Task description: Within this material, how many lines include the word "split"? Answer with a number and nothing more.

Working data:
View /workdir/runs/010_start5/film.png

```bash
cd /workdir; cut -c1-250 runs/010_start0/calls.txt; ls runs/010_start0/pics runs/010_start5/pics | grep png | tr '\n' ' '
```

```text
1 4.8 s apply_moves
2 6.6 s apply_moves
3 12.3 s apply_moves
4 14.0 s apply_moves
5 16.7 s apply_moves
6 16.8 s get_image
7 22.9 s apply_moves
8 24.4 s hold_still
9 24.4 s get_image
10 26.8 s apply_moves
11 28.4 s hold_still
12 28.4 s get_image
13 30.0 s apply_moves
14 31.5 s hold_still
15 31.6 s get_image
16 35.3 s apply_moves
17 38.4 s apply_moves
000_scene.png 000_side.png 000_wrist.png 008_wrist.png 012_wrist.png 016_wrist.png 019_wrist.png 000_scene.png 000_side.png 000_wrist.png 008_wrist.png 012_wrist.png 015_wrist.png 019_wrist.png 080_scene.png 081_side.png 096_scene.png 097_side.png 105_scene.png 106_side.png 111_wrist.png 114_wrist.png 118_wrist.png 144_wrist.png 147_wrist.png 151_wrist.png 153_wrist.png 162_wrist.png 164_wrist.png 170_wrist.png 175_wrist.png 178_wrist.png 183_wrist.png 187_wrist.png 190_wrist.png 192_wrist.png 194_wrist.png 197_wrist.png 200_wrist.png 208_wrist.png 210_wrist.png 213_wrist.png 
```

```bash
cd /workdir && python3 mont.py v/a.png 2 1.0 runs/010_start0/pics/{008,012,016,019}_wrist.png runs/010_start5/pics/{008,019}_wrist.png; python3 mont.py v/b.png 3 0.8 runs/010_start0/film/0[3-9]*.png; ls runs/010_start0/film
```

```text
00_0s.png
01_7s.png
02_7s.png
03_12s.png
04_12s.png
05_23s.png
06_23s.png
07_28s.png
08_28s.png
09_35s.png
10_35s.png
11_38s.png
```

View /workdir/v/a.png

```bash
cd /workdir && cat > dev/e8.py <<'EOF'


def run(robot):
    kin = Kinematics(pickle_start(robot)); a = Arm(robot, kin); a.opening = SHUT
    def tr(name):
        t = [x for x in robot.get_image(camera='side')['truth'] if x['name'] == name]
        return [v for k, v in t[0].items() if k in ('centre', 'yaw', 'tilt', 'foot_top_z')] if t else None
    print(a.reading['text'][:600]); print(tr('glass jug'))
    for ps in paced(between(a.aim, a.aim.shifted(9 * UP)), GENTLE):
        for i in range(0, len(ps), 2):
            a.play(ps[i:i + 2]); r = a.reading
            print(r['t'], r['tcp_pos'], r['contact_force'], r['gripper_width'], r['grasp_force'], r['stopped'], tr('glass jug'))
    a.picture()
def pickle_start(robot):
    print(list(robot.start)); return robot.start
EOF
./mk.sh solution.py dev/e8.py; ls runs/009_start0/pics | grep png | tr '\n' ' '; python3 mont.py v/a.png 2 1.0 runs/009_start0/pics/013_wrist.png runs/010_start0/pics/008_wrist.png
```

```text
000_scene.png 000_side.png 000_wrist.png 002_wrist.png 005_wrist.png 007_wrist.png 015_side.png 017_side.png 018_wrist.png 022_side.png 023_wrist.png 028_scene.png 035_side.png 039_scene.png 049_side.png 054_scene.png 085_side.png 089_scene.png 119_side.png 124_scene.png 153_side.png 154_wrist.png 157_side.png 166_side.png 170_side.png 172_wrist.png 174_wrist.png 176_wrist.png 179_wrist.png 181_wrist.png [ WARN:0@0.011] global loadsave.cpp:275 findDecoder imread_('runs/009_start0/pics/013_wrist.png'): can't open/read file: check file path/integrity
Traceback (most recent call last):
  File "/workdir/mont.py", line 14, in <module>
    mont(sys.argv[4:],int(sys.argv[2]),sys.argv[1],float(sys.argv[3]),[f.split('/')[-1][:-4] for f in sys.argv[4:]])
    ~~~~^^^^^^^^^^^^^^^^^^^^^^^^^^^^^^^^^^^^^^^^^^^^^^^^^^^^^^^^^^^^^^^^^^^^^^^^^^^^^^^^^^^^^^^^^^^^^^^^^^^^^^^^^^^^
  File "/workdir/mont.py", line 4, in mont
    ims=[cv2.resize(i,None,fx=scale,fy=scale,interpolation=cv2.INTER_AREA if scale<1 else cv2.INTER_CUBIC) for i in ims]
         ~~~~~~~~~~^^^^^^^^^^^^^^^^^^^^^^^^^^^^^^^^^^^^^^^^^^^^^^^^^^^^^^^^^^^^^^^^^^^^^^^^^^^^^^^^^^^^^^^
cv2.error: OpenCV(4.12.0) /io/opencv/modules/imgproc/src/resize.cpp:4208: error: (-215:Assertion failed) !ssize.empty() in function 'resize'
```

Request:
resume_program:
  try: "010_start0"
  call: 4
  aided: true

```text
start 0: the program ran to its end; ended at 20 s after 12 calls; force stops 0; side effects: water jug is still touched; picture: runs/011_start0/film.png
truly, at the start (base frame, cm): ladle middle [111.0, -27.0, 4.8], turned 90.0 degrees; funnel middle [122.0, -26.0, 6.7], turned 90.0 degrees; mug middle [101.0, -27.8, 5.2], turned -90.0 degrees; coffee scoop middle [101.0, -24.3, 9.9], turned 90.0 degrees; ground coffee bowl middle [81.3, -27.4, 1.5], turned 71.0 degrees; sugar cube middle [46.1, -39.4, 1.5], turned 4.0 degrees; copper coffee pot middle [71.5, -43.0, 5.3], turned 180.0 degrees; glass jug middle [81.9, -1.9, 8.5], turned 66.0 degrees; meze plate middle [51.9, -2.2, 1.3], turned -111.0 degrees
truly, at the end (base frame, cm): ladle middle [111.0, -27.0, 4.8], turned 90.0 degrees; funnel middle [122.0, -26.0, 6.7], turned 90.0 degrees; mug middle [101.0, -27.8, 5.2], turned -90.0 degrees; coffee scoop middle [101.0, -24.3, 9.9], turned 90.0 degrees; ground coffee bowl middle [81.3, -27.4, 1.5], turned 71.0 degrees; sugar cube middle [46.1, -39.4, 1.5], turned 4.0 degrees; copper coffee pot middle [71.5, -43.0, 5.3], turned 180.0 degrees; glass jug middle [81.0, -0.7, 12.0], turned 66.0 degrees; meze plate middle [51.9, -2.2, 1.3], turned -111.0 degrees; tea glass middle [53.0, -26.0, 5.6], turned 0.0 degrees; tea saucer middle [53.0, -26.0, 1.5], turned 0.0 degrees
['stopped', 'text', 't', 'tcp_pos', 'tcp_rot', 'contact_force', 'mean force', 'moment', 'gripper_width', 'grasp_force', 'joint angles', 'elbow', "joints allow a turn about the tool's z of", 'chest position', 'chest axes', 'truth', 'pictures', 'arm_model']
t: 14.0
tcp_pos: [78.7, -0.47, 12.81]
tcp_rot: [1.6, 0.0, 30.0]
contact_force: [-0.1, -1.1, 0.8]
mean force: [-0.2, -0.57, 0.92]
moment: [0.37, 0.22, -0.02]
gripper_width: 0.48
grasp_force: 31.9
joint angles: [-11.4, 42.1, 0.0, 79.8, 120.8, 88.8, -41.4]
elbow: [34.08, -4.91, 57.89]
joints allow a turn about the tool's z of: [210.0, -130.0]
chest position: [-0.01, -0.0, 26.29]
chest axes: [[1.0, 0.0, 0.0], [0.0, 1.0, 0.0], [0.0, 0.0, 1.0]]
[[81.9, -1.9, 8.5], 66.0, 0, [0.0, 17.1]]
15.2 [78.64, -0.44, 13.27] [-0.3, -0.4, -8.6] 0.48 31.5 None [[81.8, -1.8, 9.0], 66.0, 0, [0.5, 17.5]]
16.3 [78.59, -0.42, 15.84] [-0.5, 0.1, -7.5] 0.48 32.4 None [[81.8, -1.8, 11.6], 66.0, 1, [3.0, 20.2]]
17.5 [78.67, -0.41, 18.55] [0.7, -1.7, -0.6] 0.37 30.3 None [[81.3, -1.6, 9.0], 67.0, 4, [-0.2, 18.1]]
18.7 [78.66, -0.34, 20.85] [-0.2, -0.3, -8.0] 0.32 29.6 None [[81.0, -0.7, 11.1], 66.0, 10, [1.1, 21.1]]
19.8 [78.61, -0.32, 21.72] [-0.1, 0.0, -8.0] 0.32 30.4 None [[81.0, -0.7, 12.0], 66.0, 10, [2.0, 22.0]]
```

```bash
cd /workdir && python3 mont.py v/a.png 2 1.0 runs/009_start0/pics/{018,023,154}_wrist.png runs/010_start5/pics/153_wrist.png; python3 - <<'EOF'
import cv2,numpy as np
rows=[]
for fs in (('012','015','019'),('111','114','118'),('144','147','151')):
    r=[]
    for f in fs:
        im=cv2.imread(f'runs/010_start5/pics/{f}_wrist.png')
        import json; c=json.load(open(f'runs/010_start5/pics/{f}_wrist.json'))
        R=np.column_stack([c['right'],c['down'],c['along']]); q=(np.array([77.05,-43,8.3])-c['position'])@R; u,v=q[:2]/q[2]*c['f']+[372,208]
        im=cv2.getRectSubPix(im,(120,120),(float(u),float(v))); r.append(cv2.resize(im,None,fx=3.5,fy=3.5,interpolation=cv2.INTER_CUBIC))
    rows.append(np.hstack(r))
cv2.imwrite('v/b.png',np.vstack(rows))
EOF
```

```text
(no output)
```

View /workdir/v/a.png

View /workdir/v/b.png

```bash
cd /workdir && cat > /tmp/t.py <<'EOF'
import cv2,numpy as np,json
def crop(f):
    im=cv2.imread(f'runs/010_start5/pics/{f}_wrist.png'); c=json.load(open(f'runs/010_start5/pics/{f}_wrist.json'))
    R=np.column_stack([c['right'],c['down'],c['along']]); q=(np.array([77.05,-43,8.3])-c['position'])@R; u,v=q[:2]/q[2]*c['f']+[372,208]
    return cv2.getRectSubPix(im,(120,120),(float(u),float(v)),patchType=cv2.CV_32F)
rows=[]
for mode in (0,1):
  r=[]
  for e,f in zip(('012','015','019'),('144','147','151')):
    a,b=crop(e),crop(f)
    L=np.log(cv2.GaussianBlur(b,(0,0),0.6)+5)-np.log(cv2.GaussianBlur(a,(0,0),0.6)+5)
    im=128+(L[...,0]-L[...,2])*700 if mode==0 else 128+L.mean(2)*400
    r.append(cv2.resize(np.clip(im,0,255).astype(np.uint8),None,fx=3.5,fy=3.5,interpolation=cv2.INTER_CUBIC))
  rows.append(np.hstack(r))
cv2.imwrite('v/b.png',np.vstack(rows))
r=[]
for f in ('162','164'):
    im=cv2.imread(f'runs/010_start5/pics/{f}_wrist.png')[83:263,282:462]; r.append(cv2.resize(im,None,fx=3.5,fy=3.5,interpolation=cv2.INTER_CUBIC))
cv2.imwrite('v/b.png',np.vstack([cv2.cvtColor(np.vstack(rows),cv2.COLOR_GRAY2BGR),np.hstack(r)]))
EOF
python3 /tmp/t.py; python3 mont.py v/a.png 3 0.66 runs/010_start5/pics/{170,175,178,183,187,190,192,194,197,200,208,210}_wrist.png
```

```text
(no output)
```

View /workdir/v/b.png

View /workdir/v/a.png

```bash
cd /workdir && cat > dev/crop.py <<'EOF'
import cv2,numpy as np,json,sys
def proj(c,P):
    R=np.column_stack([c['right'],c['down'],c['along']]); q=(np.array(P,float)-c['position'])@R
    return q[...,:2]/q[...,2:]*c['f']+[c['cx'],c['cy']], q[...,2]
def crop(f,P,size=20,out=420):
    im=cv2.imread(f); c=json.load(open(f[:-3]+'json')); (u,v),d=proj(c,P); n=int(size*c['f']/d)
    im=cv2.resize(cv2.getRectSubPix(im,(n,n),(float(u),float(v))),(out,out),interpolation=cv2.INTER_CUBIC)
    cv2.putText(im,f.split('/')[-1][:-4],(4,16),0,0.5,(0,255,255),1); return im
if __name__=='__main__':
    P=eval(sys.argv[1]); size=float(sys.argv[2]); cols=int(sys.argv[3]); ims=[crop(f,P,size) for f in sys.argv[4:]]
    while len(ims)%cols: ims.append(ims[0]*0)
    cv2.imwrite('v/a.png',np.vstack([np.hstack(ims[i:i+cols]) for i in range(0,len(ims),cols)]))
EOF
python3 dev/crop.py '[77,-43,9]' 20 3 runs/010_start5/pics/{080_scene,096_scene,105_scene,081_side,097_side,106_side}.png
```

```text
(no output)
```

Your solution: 2